Coverage has focused far more on financial costs and Australians stranded overseas than lives saved. The country has lost 4243 people to Covid-19 out of a population of 26 million.
The head of Tourism Australia, Phillipa Harrison, said Australia has been "a little bit ridiculed" for its border closures and other rules and warned that could have an impact on its tourism recovery.
Australia, like New Zealand, has become synonymous with strictness in dealing with the coronavirus. It is a narrative that has taken hold, but is this image fair?
Both countries certainly made the most of their island borders and geographical isolation.
Australia has a death rate of 163 per million people from Covid-19 and New Zealand's is 11, according to the Worldometer website. Japan (154), South Korea (134), and Singapore (147) have also done well. Major countries with death rates over 2000 include the US, Brazil, France, the UK, Russia, Italy, Spain, Belgium and Greece.
Australia's closures of state borders and Auckland's lockdown fence have all drawn attention to Covid measures in this part of the world. It has made Australasia stick out in a pandemic that has been politicised around the world, even though other countries have also used tough requirements.
A time lag between when pandemic events such as variant surges and vaccine rollouts occurred overseas can give the impression other countries haven't also been stringent.
For instance, when New Zealand initially delayed reopening borders, Omicron was setting record case numbers overseas and vanquishing Delta. France, Ireland, the Netherlands, Norway and Denmark are just now starting to ease restrictions but their Omicron waves began towards the end of last year.
On the Oxford Stringency Index, which tracks governments' coronavirus responses, neither Australia or New Zealand's ratings - 55.56 and 62.04 - are out of the ordinary. For instance, Canada, Italy, Greece, Germany and France are rated more stringent.
New Zealand has had vaccination mandates in sectors such as health, education, emergency services, police, and defence.
In Europe a variety of mandates target specific groups. Germany requires vaccination for the military, in Britain it is compulsory for nursing-home staff. Greece has ordered people aged 60-plus to have it and in Italy people over 50 can be fined if they aren't vaccinated. Austria requires most aged 18 and over to get vaccinated against Covid-19.

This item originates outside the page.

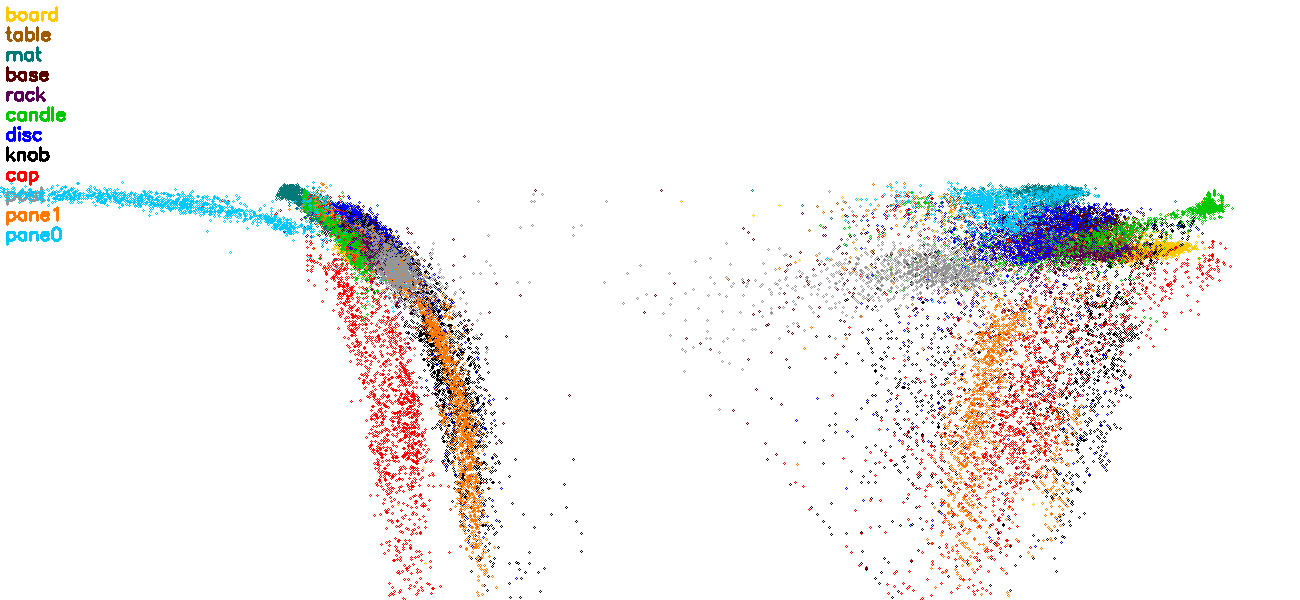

European countries have had extensive border and travel requirements. In December France temporarily banned travellers from Britain and Germany imposed quarantine on them. There has also been extensive use of vaccine passports. Ireland had a night-time curfew in December.
Several European countries have used outdoor mask mandates and required the wearing of specific types of high-quality masks. America's most populous county of Los Angeles has had a mask mandate for large outdoor events as well as for outdoor spaces at schools and childcare places - on top of indoor mask requirements.
Citizens in other countries have been confronted with huge death counts, infections and long Covid. That's family members and friends lost.
Kiwi expats have drawn attention to the shortcomings of MIQ, but a new poll shows most voters steady in their views on how the Government is performing.
Once most countries are reconnecting and the pandemic eases, the figures remaining for posterity will show how countries fared in health and overall economic terms.